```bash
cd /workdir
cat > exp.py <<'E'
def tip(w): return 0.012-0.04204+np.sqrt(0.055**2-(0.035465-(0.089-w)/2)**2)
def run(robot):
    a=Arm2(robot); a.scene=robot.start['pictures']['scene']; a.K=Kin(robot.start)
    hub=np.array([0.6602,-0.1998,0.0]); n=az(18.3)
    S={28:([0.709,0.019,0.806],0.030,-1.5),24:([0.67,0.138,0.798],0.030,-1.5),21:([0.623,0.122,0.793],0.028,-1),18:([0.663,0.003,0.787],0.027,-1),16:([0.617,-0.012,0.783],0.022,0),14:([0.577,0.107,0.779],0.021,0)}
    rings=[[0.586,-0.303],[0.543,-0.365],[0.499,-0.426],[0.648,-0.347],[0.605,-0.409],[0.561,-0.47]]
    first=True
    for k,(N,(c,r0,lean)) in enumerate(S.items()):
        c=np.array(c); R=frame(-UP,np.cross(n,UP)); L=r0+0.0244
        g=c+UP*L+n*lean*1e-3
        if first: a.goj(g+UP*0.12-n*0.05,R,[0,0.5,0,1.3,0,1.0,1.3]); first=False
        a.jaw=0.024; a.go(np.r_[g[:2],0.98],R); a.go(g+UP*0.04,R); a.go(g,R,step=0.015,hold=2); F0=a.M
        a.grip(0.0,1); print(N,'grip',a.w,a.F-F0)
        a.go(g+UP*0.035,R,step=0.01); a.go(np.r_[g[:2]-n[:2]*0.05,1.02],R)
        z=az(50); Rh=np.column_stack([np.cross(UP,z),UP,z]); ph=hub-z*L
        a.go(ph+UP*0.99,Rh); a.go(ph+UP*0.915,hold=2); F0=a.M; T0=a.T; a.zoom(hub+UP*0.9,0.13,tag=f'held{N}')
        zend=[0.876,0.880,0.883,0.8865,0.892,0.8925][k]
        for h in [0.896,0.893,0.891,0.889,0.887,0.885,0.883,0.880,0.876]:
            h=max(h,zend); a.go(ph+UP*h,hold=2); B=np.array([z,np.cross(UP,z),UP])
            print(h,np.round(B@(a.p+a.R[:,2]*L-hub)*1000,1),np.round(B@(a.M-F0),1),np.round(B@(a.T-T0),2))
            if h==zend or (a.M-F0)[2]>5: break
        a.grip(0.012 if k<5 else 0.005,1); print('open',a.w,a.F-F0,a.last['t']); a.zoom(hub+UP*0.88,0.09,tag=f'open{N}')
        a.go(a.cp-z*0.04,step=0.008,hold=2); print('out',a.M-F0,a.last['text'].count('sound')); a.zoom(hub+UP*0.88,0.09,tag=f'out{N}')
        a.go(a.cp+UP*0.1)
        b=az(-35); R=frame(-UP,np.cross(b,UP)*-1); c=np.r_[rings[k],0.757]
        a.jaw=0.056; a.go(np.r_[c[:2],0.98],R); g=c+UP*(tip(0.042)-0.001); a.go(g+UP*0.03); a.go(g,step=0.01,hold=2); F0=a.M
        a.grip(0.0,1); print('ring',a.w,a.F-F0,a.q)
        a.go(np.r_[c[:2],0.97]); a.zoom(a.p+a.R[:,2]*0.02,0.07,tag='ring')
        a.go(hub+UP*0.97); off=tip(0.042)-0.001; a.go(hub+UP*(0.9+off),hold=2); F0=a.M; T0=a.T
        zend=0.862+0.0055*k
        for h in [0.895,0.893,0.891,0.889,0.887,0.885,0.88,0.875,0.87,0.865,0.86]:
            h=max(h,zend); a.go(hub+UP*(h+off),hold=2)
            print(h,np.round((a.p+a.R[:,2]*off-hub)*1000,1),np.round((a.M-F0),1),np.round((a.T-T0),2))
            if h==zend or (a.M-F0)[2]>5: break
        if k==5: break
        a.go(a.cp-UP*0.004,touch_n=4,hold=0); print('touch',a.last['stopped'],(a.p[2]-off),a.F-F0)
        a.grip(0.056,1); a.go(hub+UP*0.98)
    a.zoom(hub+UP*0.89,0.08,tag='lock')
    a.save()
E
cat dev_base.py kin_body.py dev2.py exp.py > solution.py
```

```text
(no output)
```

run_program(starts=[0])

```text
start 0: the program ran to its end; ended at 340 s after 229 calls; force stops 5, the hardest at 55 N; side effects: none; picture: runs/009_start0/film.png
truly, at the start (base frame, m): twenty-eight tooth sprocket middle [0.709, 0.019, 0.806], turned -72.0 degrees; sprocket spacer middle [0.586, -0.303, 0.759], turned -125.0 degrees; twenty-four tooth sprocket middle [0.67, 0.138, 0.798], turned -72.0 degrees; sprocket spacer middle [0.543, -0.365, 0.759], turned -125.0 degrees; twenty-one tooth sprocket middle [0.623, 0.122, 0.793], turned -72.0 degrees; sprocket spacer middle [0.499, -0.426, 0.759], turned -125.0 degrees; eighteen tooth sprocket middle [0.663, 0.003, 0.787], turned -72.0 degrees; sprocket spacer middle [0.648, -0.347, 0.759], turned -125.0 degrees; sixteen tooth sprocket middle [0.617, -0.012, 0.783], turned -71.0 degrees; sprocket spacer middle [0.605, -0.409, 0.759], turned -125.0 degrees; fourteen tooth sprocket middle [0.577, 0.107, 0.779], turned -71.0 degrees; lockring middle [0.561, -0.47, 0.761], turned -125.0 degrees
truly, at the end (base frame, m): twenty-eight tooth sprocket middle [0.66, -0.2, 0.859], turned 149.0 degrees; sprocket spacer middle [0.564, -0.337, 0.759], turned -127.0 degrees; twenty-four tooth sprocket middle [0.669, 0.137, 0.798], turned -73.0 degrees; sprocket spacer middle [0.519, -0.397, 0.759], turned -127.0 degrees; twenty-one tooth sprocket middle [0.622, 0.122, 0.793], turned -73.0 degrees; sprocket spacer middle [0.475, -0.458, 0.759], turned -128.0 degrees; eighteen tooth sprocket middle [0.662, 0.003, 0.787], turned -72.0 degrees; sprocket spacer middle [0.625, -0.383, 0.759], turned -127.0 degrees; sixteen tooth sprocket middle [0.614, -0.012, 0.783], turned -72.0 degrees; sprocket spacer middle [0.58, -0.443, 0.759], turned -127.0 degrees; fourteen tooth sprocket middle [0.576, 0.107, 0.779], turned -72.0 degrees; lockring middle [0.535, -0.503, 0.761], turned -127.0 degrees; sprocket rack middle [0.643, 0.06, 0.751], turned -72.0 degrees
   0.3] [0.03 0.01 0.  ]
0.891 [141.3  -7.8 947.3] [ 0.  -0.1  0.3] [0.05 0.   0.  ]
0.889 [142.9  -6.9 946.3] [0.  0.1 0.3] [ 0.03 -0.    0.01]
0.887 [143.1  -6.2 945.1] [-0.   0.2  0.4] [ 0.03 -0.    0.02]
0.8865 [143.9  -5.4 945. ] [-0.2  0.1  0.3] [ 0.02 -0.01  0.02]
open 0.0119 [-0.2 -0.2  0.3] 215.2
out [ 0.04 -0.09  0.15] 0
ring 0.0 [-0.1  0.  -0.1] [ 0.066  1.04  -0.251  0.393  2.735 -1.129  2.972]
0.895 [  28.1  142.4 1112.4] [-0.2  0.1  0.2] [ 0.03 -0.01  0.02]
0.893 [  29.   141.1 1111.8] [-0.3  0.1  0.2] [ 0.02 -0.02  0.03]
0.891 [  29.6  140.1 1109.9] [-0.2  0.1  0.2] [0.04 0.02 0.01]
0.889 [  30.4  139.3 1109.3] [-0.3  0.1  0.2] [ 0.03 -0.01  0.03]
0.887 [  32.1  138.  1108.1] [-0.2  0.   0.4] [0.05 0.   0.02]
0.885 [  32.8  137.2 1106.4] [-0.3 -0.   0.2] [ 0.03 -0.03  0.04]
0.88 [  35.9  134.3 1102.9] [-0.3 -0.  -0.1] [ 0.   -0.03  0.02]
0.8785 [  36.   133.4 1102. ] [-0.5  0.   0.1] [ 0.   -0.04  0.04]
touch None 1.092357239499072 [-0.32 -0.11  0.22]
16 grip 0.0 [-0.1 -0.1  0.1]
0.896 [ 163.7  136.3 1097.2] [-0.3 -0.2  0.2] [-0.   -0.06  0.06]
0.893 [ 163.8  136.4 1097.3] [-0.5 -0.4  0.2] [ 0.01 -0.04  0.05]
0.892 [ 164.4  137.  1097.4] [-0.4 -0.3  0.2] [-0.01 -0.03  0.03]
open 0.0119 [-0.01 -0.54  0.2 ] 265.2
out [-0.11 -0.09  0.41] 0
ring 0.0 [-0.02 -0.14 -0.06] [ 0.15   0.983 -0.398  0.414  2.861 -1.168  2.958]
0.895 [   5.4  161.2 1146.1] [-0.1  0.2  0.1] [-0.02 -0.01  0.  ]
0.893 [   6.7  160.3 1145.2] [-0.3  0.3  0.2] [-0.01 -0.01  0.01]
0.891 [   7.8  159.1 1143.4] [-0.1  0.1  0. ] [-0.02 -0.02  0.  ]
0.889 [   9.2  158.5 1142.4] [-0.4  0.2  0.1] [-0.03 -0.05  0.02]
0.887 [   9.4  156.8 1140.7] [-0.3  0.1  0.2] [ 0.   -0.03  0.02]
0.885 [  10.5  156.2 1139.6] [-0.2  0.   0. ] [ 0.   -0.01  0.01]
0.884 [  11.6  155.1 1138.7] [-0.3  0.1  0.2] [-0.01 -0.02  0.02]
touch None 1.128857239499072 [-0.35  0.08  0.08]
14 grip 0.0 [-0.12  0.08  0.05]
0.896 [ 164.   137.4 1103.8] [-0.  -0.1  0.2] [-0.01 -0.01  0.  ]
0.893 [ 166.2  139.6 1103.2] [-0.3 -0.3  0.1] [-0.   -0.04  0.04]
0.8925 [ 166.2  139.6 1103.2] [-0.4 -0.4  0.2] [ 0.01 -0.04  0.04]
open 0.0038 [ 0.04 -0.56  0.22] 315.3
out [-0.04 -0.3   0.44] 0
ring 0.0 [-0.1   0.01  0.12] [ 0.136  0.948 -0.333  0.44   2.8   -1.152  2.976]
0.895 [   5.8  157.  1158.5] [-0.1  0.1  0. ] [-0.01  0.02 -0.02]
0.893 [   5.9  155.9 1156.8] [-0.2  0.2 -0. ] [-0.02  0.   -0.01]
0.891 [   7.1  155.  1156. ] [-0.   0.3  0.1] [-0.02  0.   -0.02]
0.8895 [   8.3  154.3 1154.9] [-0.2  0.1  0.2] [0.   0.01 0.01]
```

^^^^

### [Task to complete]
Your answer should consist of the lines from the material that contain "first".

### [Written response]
    first=True
        if first: a.goj(g+UP*0.12-n*0.05,R,[0,0.5,0,1.3,0,1.0,1.3]); first=False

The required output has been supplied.